Back when I was a wee art student, I had a phenomenal printmaking professor who was an expert in inks. One of her projects was a monotype, and mine included a cloud background, but I couldn't get the colors right: a dusky yellow cloud background. You've probably seen the hue following an afternoon thunderstorm late spring.

I'd mix, and mix and end up with a dark yellow, that when printed over blue turned green, or reddish or some other stupid hue. And my printmaking professor came over, and she said to use gray, and some yellow, and some brown (please, don't ask for the exact ink mix). When we were done, the ink sat on the slab as a puce, but printed slightly yellow.

However, when printed over a thalo blue, it was exactly like I needed: yellow-blue. Not green, yellow-blue. It was the damnedest thing, and not lost on the other students: I had to remix it at least six times within a week for other people.

The color doesn't reproduce at all on screen, so I have to assume it's partially an optical illusion.

The color doesn't reproduce at all on screen, so I have to assume it's partially an optical illusion.

I'm sure you know this, but RGB is not able to represent all possible colors, and monitors themselves are not able to represent all of RGB. This gives us a somewhat limited subset of available colors for use on screen, which is why (I assume) photographs don't look as colorful as the subject did real life. The film / CCD can't record all color information, and the print / monitor can't display it all.

Is there any known, or conceivable technology, that would improve the color field for displays?

Adding color channels can help. For example, Sharp sells LCD televisions with an extra yellow channel. Problem is that these need software computes/approximates/guesses at the perceived yellowness of pixels based on their RGB (for computer monitors) or HSV? (for television) values. I have no idea how well we know color perception to pull that of reliably, whether it actually can work across the population (including the colorblind), or whether they implemented the best-known solution.

There are "HDR" displays that can display a wider range of colours, my university had one.

HDR (high dynamic range) displays are those that can reproduce wider differences between dark and light. What you're talking about would be called a wide gamut display, such as an LCD with RGB LED backlighting or a special wide-gamut fluorescent backlight.

RGB is not able to represent all possible colors

Indeed, but it’s not completely an issue of gamut: the hue is always off even if it’s balanced against a card.

When I look at the blue/yellow thing on Wikipedia, I mostly get a headache. Depending on the angle I view it at, one color or the other dominates and it can change colors while I'm looking at it.

I don't seem to get a blue/yellow unless you count where I can get it to be yellow in the middle with some blue at the edges that tends to merge with the black border.

And I find that, hilariously, my visual system actively fights the merging of the boxes. When I successfully look at a real stereogram, there is a point at which my eyes snap into alignment and the stereogram pops out. In this case, it's like the opposite: I try to steer my eyes to the point where the blue and yellow boxes overlap, but if I get close they skitter apart. It's like trying to bring two identical magnetic poles together.

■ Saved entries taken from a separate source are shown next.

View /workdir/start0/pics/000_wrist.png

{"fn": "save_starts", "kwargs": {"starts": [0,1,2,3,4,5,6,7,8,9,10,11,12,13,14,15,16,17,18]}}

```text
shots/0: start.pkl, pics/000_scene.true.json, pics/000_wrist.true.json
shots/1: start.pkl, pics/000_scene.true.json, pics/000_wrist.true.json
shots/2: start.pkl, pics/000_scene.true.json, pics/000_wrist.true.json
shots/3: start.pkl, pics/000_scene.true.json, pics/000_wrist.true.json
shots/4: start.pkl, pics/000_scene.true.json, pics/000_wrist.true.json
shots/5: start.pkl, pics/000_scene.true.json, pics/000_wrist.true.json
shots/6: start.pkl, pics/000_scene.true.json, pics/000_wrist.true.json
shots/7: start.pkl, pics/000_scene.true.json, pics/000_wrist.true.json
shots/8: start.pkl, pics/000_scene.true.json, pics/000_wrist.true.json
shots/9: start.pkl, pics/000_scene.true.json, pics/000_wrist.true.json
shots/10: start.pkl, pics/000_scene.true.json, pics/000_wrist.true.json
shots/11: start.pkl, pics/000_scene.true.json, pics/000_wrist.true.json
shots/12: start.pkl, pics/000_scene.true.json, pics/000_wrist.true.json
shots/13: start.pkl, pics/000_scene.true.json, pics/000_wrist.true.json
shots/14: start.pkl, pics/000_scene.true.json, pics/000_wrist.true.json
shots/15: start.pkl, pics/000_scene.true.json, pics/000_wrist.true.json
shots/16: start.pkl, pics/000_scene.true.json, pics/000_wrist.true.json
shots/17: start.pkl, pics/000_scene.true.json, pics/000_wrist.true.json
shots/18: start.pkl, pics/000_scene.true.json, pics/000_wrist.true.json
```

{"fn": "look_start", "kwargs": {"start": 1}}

I'm sure this stuff is highly idiosyncratic. Everyone's visual system is different. It develops via visual feedback at early ages and so is different for everyone, sometimes to one's detriment:


It would probably help if the "+" were a more visible color than white, as it gets lost a bit in the yellow when crossing.

My visual system fought back too. I'm normally able to free-fuse, but in this case my right eye just started hurting.

I don't get a single blue-yellow colour that I'm happy with, instead it either swaps from one to the other and back (patchily), or it holds semi steady as if I was looking at yellow through a blue mesh (or blue through a yellow mesh) but doesn't feel like a single colour, more like a checkerboard grid of two colours.

I get the same checker effect. That, or I see a gradient of blue to yellow. Maybe it's just my LCD.

I've seen the blue-yellow color only once before -- during a cluster headache. Seeing it again did not bring back the fondest of memories.

Also note imaginary colors: http://en.wikipedia.org/wiki/Imaginary_colors

You can see some imaginary colors here: http://www.skytopia.com/project/illusion/ipage-et.html

So... does this blue circle go away eventually? Been a few minutes and I still can't look at a white surface without seeing a clearly defined blue circle...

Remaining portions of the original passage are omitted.